En aquellos días, yo acababa de llegar de la India, donde fui como profesora con la Fundación Vicente Ferrer. Era país de colores, de muchas sonrisas, pero donde nadie se besa, abraza o se da la mano, en cambio, saludan juntando las manos e inclinando la cabeza y diciendo «NAMASTE».
De la nada, había surgido un «bichito» poderoso, que con las gotitas de un estornudo o tos, podía contaminarnos y ponernos muy enfermos.

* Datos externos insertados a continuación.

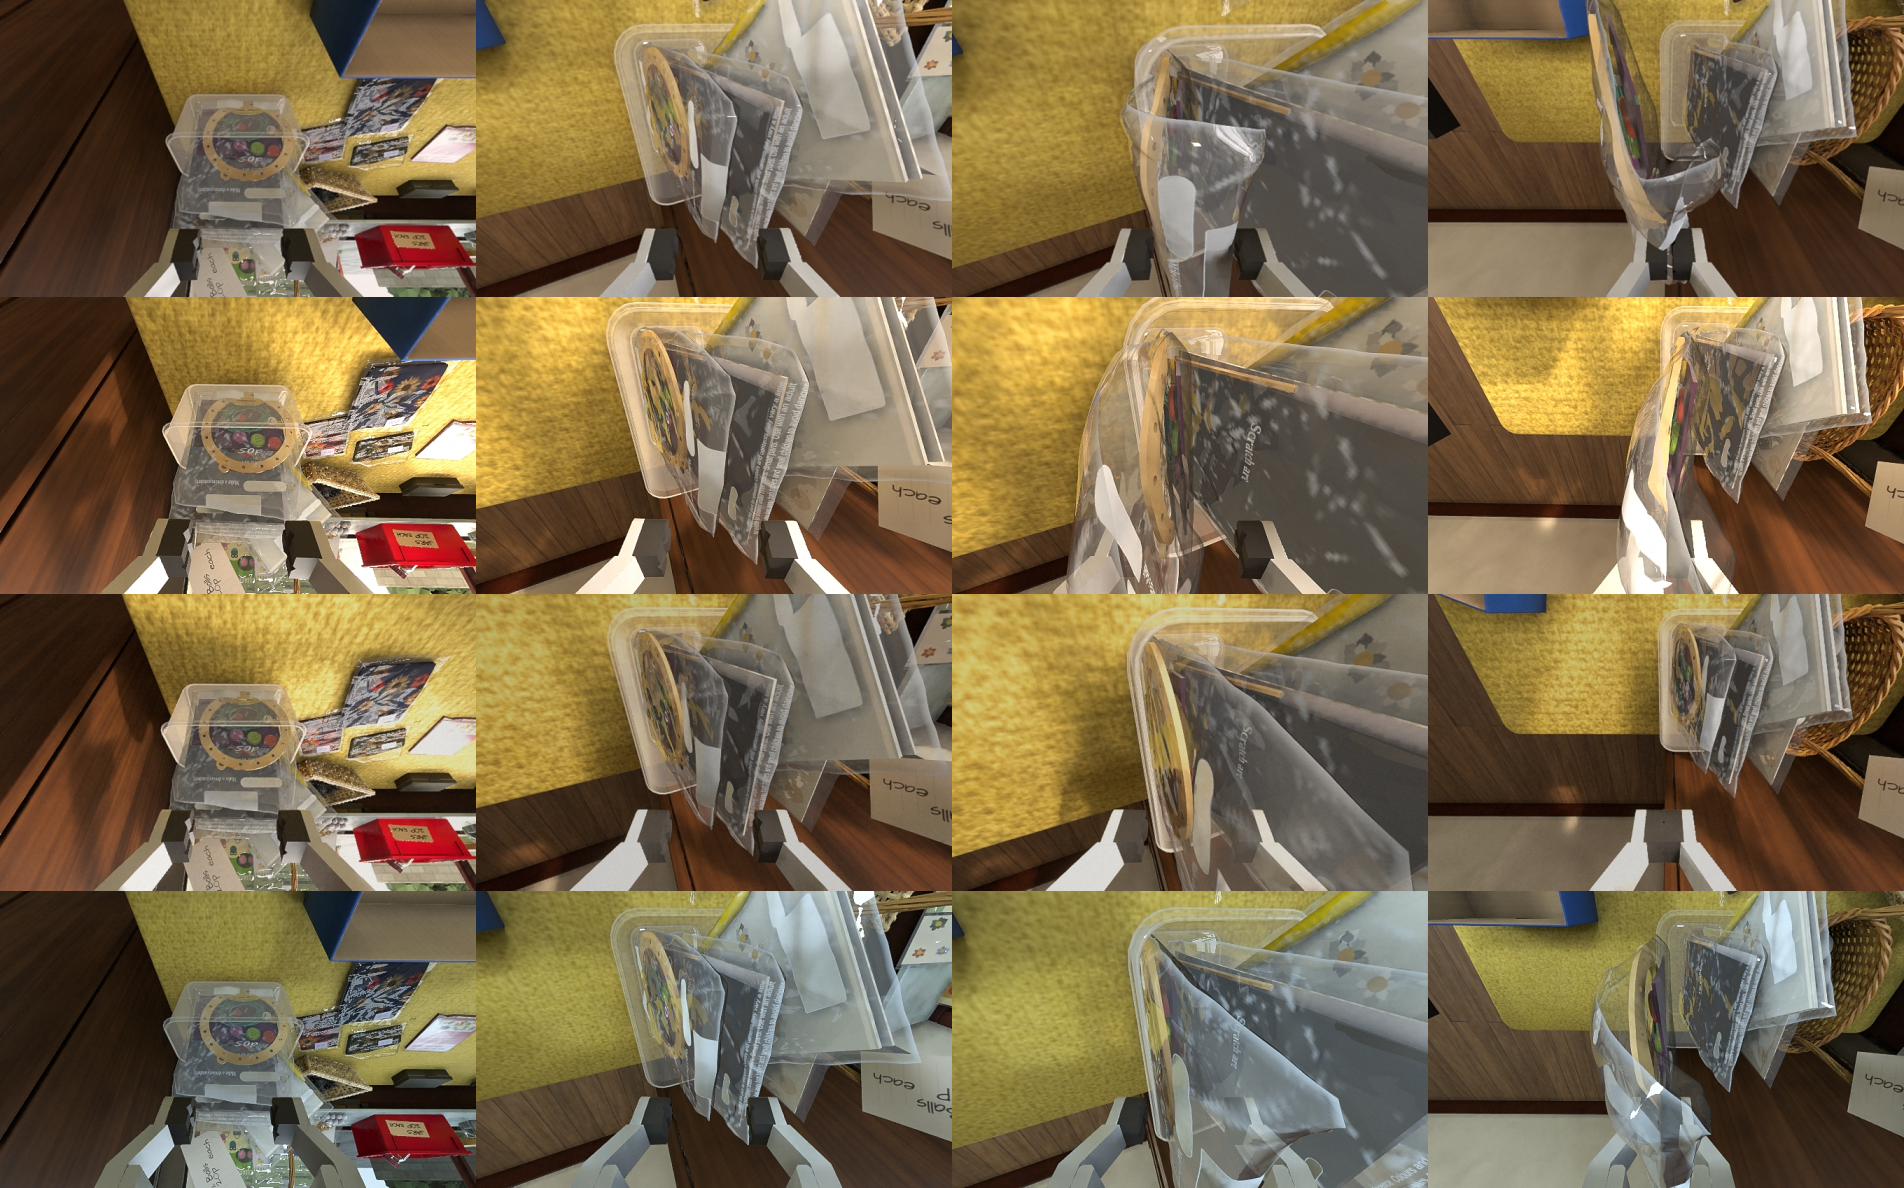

Durante semanas nos quedamos en casa y solo salíamos para comprar comida. Fue difícil, pero ocurrieron cosas bonitas: los papás permanecían más tiempo junto a sus hijos, y los niños aguantaron heroicamente el no poder salir. La gente fue solidaria, y sin coches el aire de las ciudades se limpió, los pájaros nos visitaron, ¡y algunos jabalíes bajaron por las calles vacías de Barcelona!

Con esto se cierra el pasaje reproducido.